1. Reflect Uncertainty and Quantify Risk

Because so much brainspace is bogged down in satisfying tax rules coupled with analysts' difficulty implement models outside the ubiquitous spreadsheet, public finance analytics tend to force single point forecasts for market elements: variable rates, SIFMA/LIBOR ratios, VRDN support costs, etc.  What does this mean?  It means uncertainty is modeled with certainty which today borders on the absurd and exacerbates our species' now well documented tendency towards overconfidence.  Your public finance software needs to at least provide for the identification of cash flow risks and their modeling in a straightforward, efficient way.  

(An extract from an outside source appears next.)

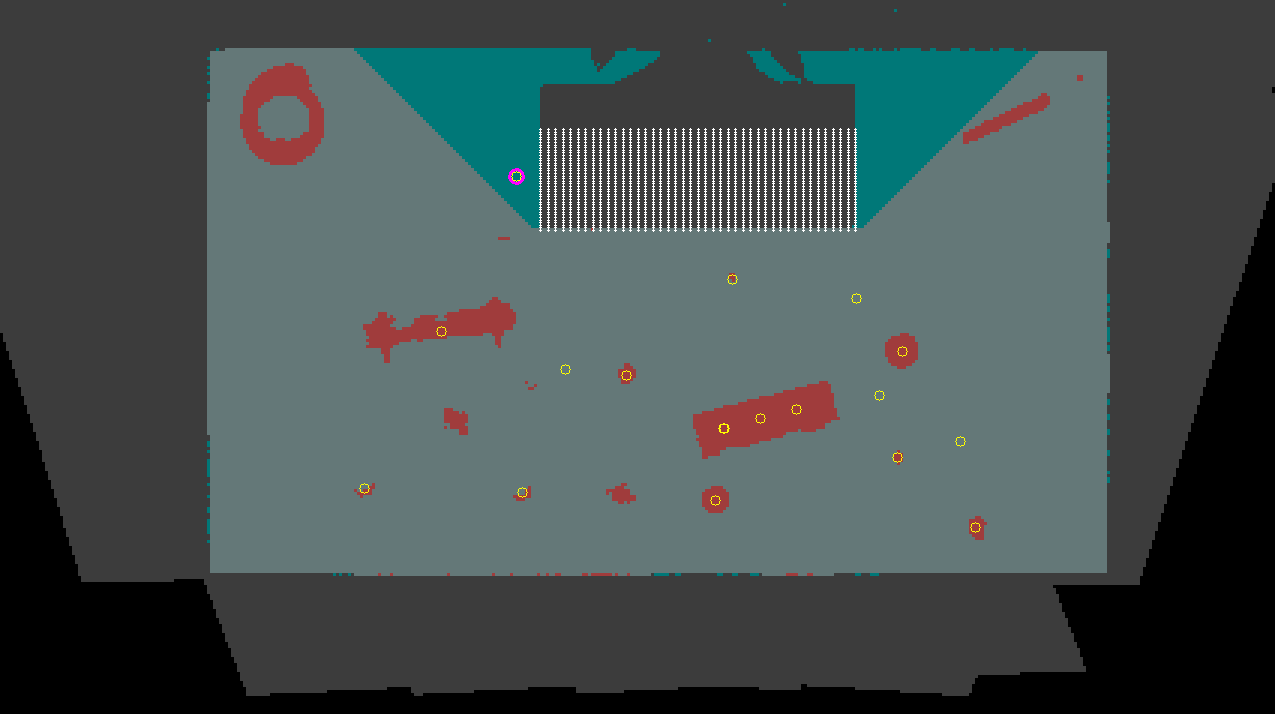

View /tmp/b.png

2.  Visual Interaction with the Problem     

Have you seen a video game made any time in the last 5 years?  These are true technological achievements.  What fraction of the computing power going into a video game rendering the bad guy around the corner finds its way to helping you visualize the complex financial decisions you or your clients make?  0.1%? 1% maybe?  Let's raise the bar - make it 10% and let's see what that looks like.  Unless you're able to quickly get a visual read of the problem and interact with it visually (move revenue lines, modify risk constraints, etc) your public finance analytics need a makeover.

3.  Calculate Solutions Subject to Explicit Risk Constraints   

Public finance analytics that solve for the minimum bond size achieving an overall expected debt service shape, wrapping around existing bonds and derivatives as applicable, while also measuring additional marginal risk contribution are now just a baseline.  Public finance analytics in 2010 must also allow the user to enter an explicit risk constraint to which the solution is bound.  In this way, the user sees the most cost effective, risk-adjusted solution determined from multiple financing sources on a maturity by maturity basis. 

4. Accommodate Swaps and Other Derivatives

Tax-exempt variable rate bonds aren't going away any time soon.  Therefore and despite some reporters confusion over what "speculation" is, interest rate swaps, caps, and collars probably aren't going away either.  If your public finance software doesn't analyze these very non-trivial instruments in very non-trivial ways, you're missing a very big part of the financial analysis for you or your clients. 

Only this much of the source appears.